There simply isn't any science in the "climate science" debate. It's all politics.


Honest question: why is "global warming" or "climate change" (as a non-scientist, not sure what I'm supposed to call it) supported by such a vast majority of scientists? Can you elaborate on what political pressure is doing to scientists?


Scientists believe in global warming because Earth is warm and space is cold. Scientists also believe they know what causes that. It seems very plausible that increasing one of the causes will increase the effect.


This is probably the best description of the politics behind climate change i've ever read.


I keep asking, if the science is so sound, why can't we treat it as an engineering problem and create a global thermostat and climate regulating system?

If the models are solid then the matter of getting or keeping Earth dialed-in to the "right" temperature is just a question of agreement (ha!) and of course large energy inputs and some yet to be developed 21st-22nd century tech. Think of the funding this could generate for R&D! And the conferences and travel to debate the finer points of the right temperature. It would swamp the paltry sums currently dedicated to studying climate change. Climate engineering!

If our task is to engineer an ideal climate for all on Earth we need to develop levers of control. Modulating CO2 emissions -- a massive project in global social coordination of dubious prospect -- may not be the best or first method to reach for in such a project.

However, I suspect engineering an ideal climate is not the objective of the people in this field or even considered a possibility. We could evaluate the success of such a project easily -- when we dial up 0.1 degree, does the system do what we expect? When we dial it down, does it do what we expect? Yes? Fine, we're done. Problem solved.

I rather suspect climate change is just another one of these endless war things that keeps a lot of people employed and isn't meant to be "won" in such a way as I have described. We must be careful not to define the criteria for victory lest we accidentally achieve it.

If climate study is more than a jobs program for less brilliant scientists, what then is the point of studying climate change and recommending and implementing public policy suggestions resulting from research?

Is it to prevent any change to the climate? To prevent unintentional change? What about non-anthropogenic climate change (which could potentially be more severe and more disastrous) -- should we not seek to prevent that also? What if by some enormous effort and sacrifice we are able to completely eliminate the anthropogenic component of climate change only to see the climate do its own thing and push life the edge of extinction anyway. A meteor perhaps. A new, severe ice age. A prolonged solar anomaly. Any of these could make a cosmic joke out of our meagre well-intentioned efforts.
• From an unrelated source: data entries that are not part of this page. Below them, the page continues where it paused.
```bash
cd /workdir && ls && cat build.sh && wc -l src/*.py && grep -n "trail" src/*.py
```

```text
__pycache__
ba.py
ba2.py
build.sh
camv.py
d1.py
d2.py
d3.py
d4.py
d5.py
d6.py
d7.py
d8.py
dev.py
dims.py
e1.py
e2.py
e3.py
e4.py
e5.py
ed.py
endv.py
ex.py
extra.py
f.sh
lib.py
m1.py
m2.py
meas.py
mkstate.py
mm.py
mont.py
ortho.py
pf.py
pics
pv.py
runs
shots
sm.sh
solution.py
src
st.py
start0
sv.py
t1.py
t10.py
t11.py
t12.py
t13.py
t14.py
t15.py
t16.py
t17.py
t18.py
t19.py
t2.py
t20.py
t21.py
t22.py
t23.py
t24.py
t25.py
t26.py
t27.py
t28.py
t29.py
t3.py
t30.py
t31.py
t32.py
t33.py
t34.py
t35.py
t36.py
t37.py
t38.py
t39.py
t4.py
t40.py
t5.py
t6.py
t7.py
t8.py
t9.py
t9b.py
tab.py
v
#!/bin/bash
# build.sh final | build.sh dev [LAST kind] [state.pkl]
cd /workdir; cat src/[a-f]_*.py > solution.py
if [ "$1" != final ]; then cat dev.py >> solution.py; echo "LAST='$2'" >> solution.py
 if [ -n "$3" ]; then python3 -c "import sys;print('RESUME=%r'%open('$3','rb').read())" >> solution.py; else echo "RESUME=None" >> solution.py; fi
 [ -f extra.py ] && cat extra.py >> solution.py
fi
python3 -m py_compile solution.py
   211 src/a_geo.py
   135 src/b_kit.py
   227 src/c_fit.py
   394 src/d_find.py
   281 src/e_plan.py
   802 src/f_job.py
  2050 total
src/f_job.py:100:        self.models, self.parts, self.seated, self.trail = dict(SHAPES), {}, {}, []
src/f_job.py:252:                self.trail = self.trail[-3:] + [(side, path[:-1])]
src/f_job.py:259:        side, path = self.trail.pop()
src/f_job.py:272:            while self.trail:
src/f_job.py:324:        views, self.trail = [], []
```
I just don't think people are thinking about this clearly or it is as you say, all politics.


In fairness, you don't see politicians arguing for energy taxes and subsidies by saying that the standard model indicates a global catastrophe will happen otherwise.


Granted. But the level of certainty espoused, with the downside risk considered, imply a level of competence in the concerned matters. From where I sit, the people with the loudest mouths seem to simply not know what the fuck they are talking about. The LHC, by the way, cost some $10 billion USD to date.


There is actually a term for this phenomenon: bikeshedding.